Do y'all transmit the EKG when you know you have a mimicker?
Do you activate the cath lab when your tracing meets Sgarbossas criteria?
Are there and combinations of axis deviation and BBB that warrant an activation of the cath lab?
Do you activate the cath lab for RBBB with ST segment elevation?

Thanks for your help, I just opened a red bull and I have opened prehospital 12-lead ECG blog. I'm ready for 12 lead beast mode!
 
The link below is the suspected carciac ischemia protocol in Santa Clara County, CA.

https://www.sccgov.org/sites/ems/Documents/pcm700/700-A/Policy 700-A08 effectiveFebruary2015.pdf

They can transmit the 12-lead whenever they want, but they must transmit and activate the cath lab if the monitor says *** ACUTE MI *** or some variation of that.

For bundle branch blocks, I would look at lead V1 to see if it is mostly positive (R/S > 1) or negative (R/S < 1).

A right bundle branch block (RBBB) will have a mostly positive complex. It will typically have a bunny ear morphology with second R wave being taller ie rsR'. It can have a qR morphology. I will then look at lead I and V6 to see if it has a Rs morphology. I've noticed that V6 can be more equiphasic or even have an rS morphology if the patient has pathological left axis deviation or a left anterior fascicular block (*LAFB), but lead I will still have the Rs wave. RBBB can have mild ST depression in lead V1-3. I consided normal axis and right axis deviation to be normal for RBBB.

If the patient has a mostly negative complex, I will consider it to be left bundle branch block (LBBB) morphology. Most leads should be monophasic or mostly one way. Lead I and V6 will be almost or completely positive. V1-3 will typically have ST elevation. I consider normal and left axis deviation to be normal for LBBB.

If it doesn't meet the morphology criteria, I'll call it am intraventricular conduction delay (IVCD) and consider the possibility of hyperkalemia. If it is a tachycardia a rate of 115, I'll comsider it ventricular etiology; not a SVT with aberrancy.
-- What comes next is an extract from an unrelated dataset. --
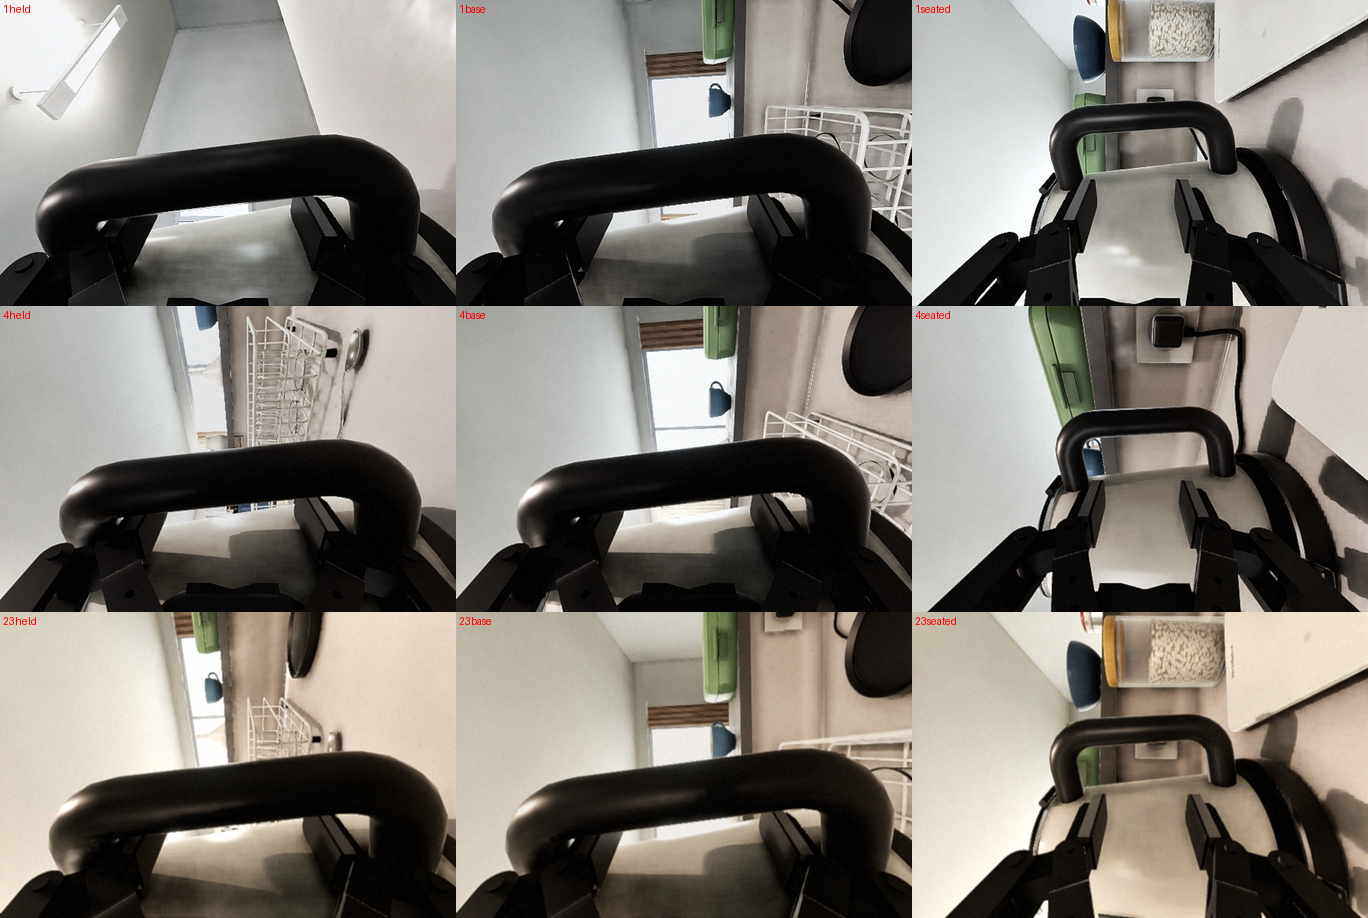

I don't usually consider axis deviation in BBB to be a sign of MI, but I suppose thaf would make sense. I stick with smith-sgarbossa criteria for determining MI in BBB.

I use the smith-sgarbossa modified critetia instead of sgarbossa criteria. Instead of ST elevation >5 mm being the criteria, I look at how deep the S wave is compared to the amount of ST elevation. I personally use the magic number 0.2. If ST elevation divided by the R wave in mm is 0.2 or less then I will consider the ST elevation within normal limits. This is easier to apply without doing the math. For every 5 small boxes for the R wave, 1 small box of ST elevation is acceptable. This can be applied to other conditions like ventricular aneursym (Dr. Smith uses 0.36 as the magic number) or left ventricular hypertrophy (LVH).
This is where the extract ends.